業界動向

日本の法律事務所の8割は「5人以下」|事務所規模の分布と選び方

弁護士マップ編集部
4分で読める

日本の法律事務所の実態は「小規模」

「四大法律事務所」や「ベリーベスト法律事務所」「アディーレ法律事務所」など、メディアで見る法律事務所は大規模なものが多い。しかし実態はまったく違う。

弁護士マップの弁護士DBを事務所単位で集計すると、日本の法律事務所の8割以上が5人以下の小規模事務所だと分かる。

事務所規模の分布(現役弁護士ベース)

所属弁護士数事務所数構成比
1人(個人)8,524事務所55%
2〜5人5,721事務所37%
6〜20人1,191事務所8%
21〜50人102事務所0.7%
51〜100人19事務所0.1%
100人以上12事務所0.08%
合計15,569事務所100%

※個人事務所は弁護士1名のみで運営する事務所。

大規模事務所は極めて少数派

100人以上の事務所はわずか12。日本全体でこれだけだ。うち5つが「四大法律事務所+TMI」で、全国のほぼ全ての大型企業法務案件を処理している。

一方で55%が個人事務所、92%が5人以下という現実。弁護士の約半数は「自分1人、または数人」の環境で業務を行っている。

規模別の特徴

個人事務所(1人)

メリット:

  • 担当弁護士が最初から最後まで同じ
  • 対応が早い、意思決定もシンプル
  • 地域密着型でコミュニケーションが取りやすい

デメリット:

  • 分野の専門性が限定される場合がある
  • 弁護士が体調を崩すとストップする
  • 大規模複雑案件には向かない

2〜5人の事務所

メリット:

  • 分野別に担当を分けやすい
  • 相互チェックが効き、質が安定
  • 個人事務所より継続性がある

デメリット:

  • 大規模企業案件には規模不足
  • 「誰が担当か」が曖昧になることも

6〜20人の事務所

メリット:

  • 分野特化チームを組める
  • 離婚・相続・交通事故など分野別の厚みがある

デメリット:

  • 事務局経由の連絡が多くなり、弁護士に直接届かないケース

100人以上の大手

メリット:

  • 国際案件、M&A、IPOなど高度な案件に対応
  • 国内外のネットワーク
  • ブランド力

デメリット:

  • 料金が極めて高い(個人案件には不向き)
  • 若手弁護士が担当で、重要判断は上司レビュー
  • 個別対応より組織運営重視

依頼者に合う規模とは

個人の離婚・相続・交通事故・労働問題:

→ 個人事務所〜20人規模で十分。
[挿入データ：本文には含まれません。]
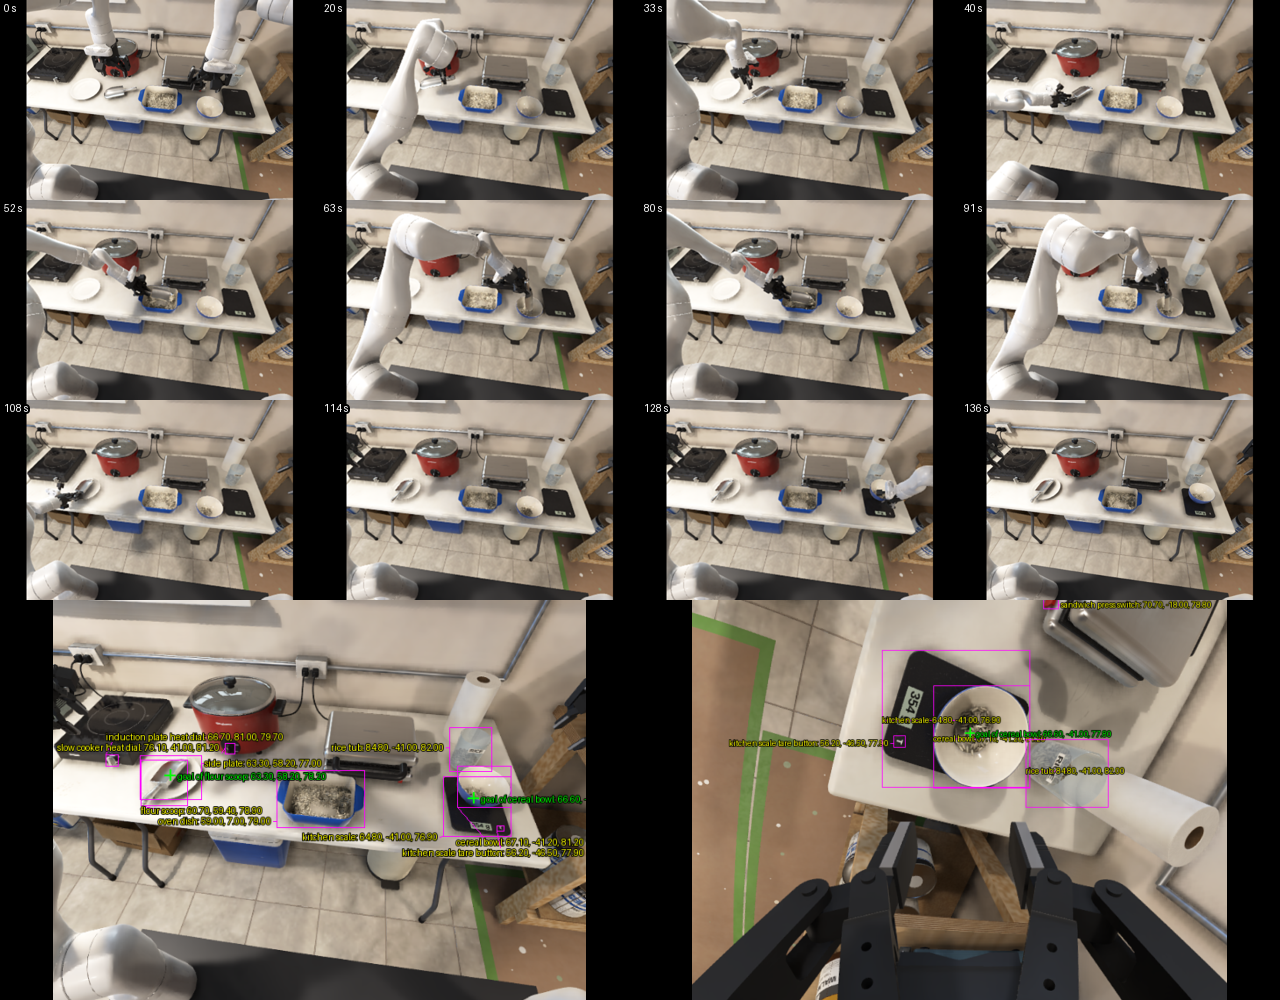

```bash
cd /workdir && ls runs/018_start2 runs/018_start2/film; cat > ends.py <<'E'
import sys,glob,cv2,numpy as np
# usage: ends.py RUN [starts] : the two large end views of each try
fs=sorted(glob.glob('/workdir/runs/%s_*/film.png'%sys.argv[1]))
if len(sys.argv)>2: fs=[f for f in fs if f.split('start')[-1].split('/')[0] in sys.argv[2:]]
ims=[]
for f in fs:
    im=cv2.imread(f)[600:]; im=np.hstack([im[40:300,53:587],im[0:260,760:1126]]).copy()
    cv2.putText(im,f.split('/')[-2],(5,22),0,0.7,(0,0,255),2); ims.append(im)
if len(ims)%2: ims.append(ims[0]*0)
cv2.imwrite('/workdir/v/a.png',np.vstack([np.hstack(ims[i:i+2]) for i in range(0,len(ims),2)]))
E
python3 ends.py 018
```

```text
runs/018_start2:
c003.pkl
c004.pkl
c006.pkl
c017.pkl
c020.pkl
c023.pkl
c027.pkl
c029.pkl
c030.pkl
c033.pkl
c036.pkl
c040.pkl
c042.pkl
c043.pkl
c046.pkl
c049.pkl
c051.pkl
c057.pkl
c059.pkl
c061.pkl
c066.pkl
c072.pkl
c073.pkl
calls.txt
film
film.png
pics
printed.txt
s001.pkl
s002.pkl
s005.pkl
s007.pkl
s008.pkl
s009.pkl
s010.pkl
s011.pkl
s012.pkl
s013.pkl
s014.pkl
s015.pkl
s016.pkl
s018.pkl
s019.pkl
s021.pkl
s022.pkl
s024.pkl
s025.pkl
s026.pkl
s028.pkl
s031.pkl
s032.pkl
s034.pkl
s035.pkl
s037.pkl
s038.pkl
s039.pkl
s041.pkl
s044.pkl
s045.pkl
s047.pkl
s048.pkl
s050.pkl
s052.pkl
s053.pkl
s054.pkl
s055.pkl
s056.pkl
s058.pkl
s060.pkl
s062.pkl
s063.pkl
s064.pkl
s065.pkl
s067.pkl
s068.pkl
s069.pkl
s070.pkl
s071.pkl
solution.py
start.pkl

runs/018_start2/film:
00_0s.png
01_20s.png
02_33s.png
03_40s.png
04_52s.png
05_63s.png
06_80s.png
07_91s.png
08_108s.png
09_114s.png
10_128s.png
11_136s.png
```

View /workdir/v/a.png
規模より担当者の専門性と相性

企業法務・M&A・国際案件:

→ 50人以上。できれば四大・五大事務所。

債務整理・B型肝炎訴訟・過払金:

→ 全国展開型の大規模事務所(ベリーベスト、アディーレ)も選択肢。マニュアル化された処理が効率的。

「大規模=安心」は幻想

大規模事務所でも懲戒処分歴を持つ事務所がある。逆に個人事務所で20年無処分のベテランもいる。

「大手だから大丈夫」という前提で選ぶのは、最も危険な選び方だ。実際、当サイトの懲戒データでは、ベリーベスト・アディーレ・岡野などの大手事務所でも処分事例が出ている。規模と質は別軸

主要大手事務所の評判を見る →

まとめ

日本の弁護士業界は、個人・小規模事務所が主流。大規模事務所は例外的存在だ。依頼者にとっては、選択肢が広いことを意味する。

案件の性質に応じた適切な規模の事務所を選ぶのが、最善の結果への近道。メディアで見る名前だけでなく、自分の案件に合う事務所を地道に探すべきだ。